Remarkably, our framework reveals a subtle but significant duality in the interpretation of dynamics. We regard the base manifold $\mathcal{C}$ as either:

1. A dynamic base space under right action of G such that agents and observables dynamically evolve as elements of $\mathcal{C}$, or

2. A fixed base space $\mathcal{C}$ where the beliefs of agents evolve within their associated bundles via the left action of G, representing the internal dynamics of agents updating their beliefs about a local patch of a fixed $\mathcal{C}$ over time.

This distinction is not merely mathematical — it also becomes a choice of philosophical stance: as agents embedded within a universe of fixed hidden states, our beliefs of those states are in constant flux. Or we view a dynamically evolving universe with stationary observers whose beliefs reflect that motion. Either stance yields equivalent observable content, but reflects different assumptions about what is taken to be ontological and what is epistemic as well as possibly offering unique perspectives on intelligence, consciousness, and free will [5,6].

Our framework raises many more questions and suggests many future directions of exploration. We have only scratched the surface of an incredibly rich geometric framework of agents and their coordination. The principal bundle, while abstractly postulated, is not yet explicitly modeled. However, via the duality mentioned above this is not necessarily a limit our framework. Furthermore, the full implications of agent coordination as parallel transport of beliefs and models remain to be explored.
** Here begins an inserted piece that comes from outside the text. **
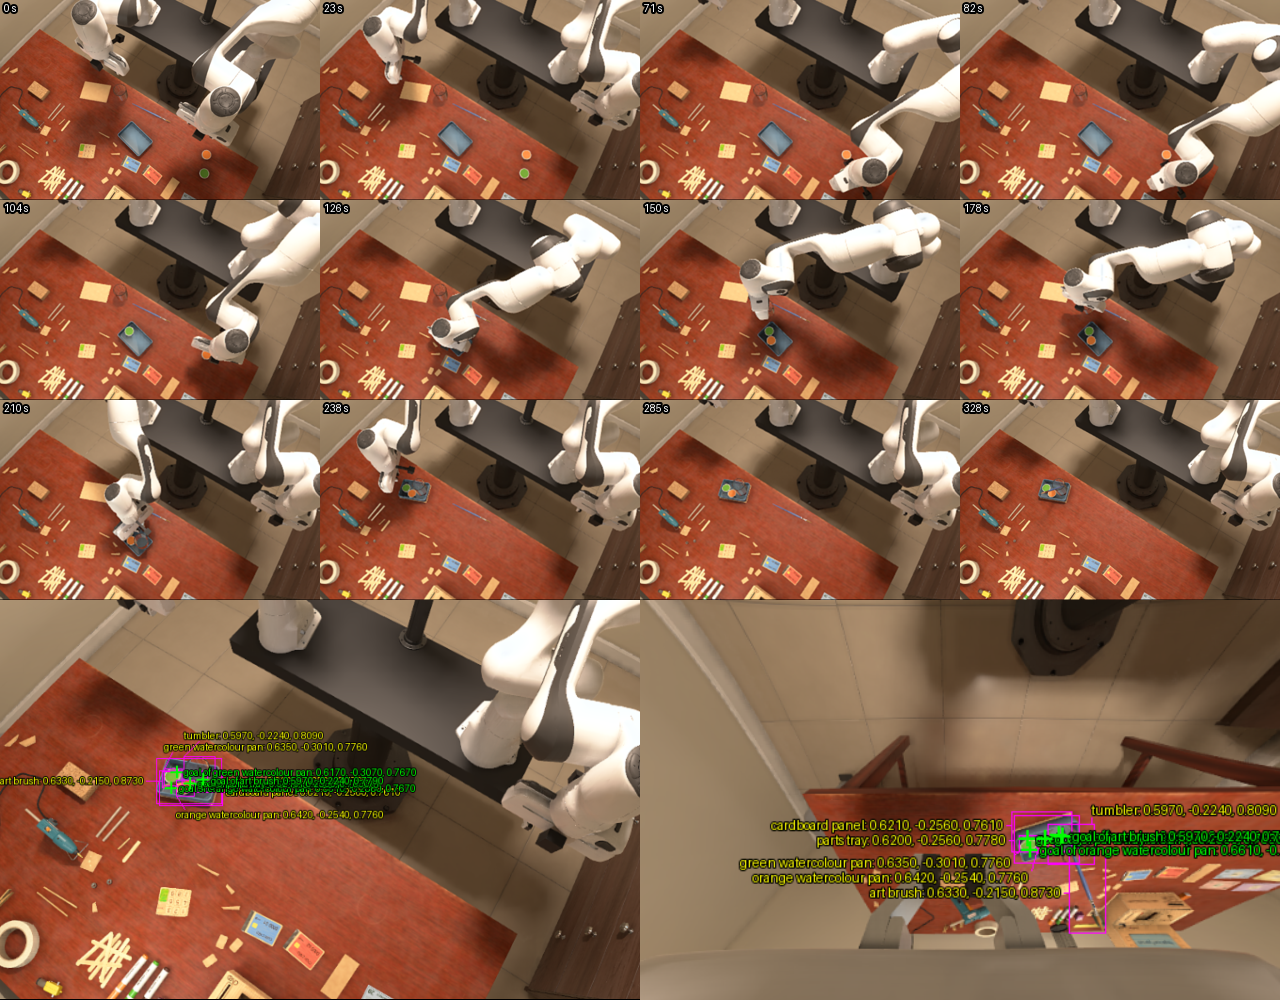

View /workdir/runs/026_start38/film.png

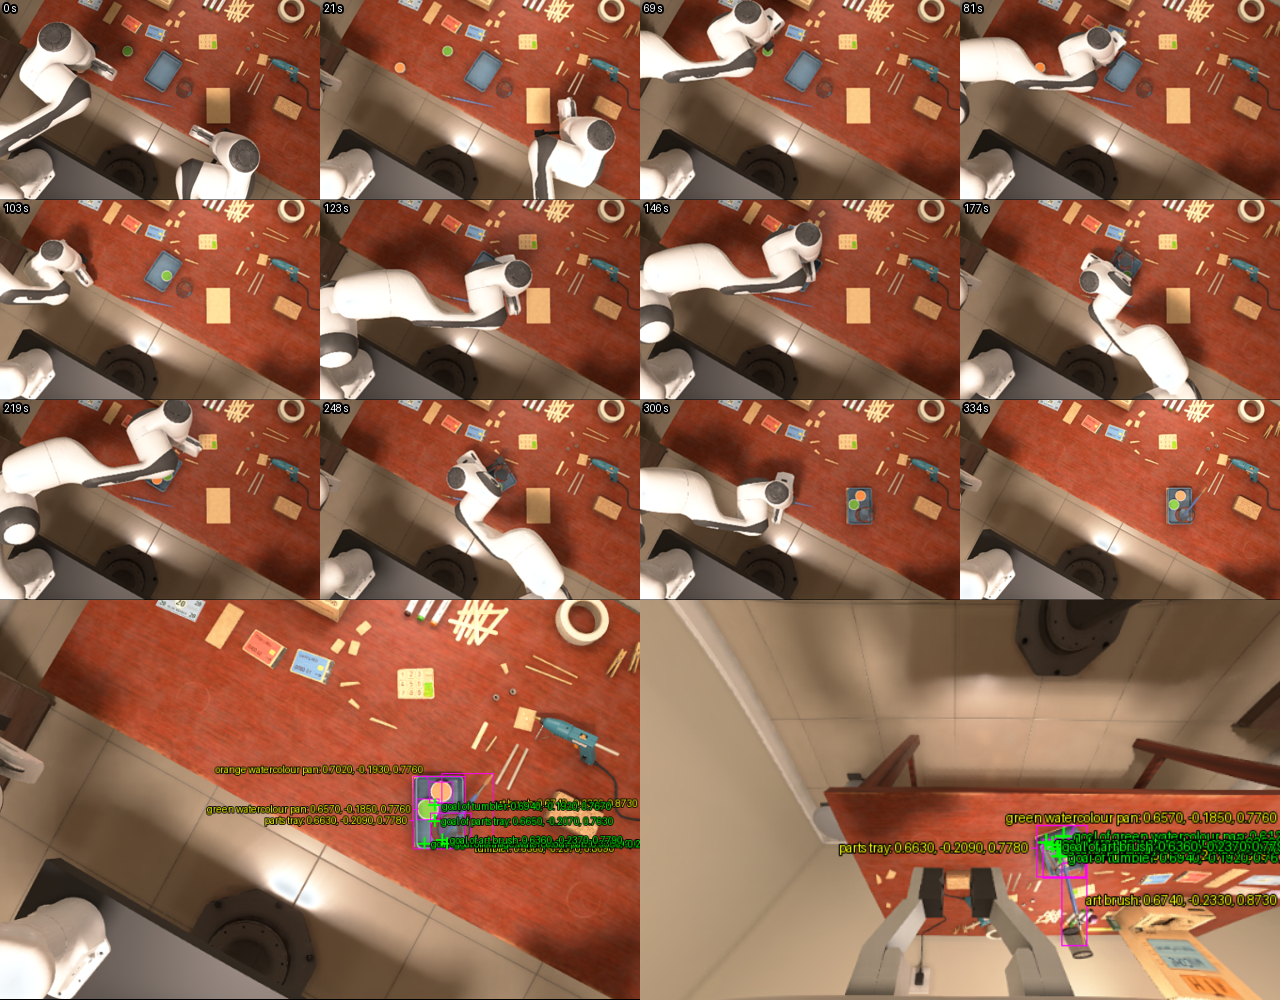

Nevertheless, the central insight remains: physics, at its deepest level, is a study of how agents construct, refine, and align structured beliefs about an underlying reality which they can never directly access. In this sense, it is not merely a study of physical properties, but a refined language for organizing perception, grounded in geometry, inference, and communication.

We have proposed a radical but principled synthesis of observation, inference, cognition, and science. Our results suggest that our current understanding of physical law is not necessarily inscribed in nature as we perceive, but instead arises from the alignment of structured beliefs (recognition and model fibers) across agents constrained by geometry. The underlying manifold may be out of reach, but by considering cognitive agents and their patterns of belief updates (including subjective experience and qualia) we hope to glean new information about our shared, fundamental reality.

5. Conclusions

By considering an agent-based model where agents are pairs of local sections of associated bundles to a principal G-bundle $\pi :\mathcal{N}\to \mathcal{C}$ which evolve via a Fristonian variational energy minimization we have shown that a $U\left(1\right)$ gauge structure emerges naturally from the act of communication, specifically, from agents’ attempts to align beliefs about the base manifold. Gauge fields need not be fundamental ontological entities, but instead are understood as epistemic structures required for coherence between interacting observers with limited information. Language, then, is a gauge theory coordinating agents.

This framework offers a fertile ground for unifying traditionally opposed dualities: subject and object, observer and observation, epistemic and ontological. It provides a geometric and information-theoretic language for discussing the emergence of spacetime, interactions, and dynamics from the internal structure of belief and inference echoing Wheeler’s "it from bit" [12,14,15,16,18,21]

Our approach opens new avenues for the study of collective cognition, distributed intelligence, and hierarchical inference, with possible applications to machine learning, multi-agent systems, and socio-physical models. By grounding communication, coordination, and belief-updating in a differential-geometric setting, we offer a path toward a general theory of epistemic interaction, where physical and cognitive processes co-emerge from a shared inferential geometry.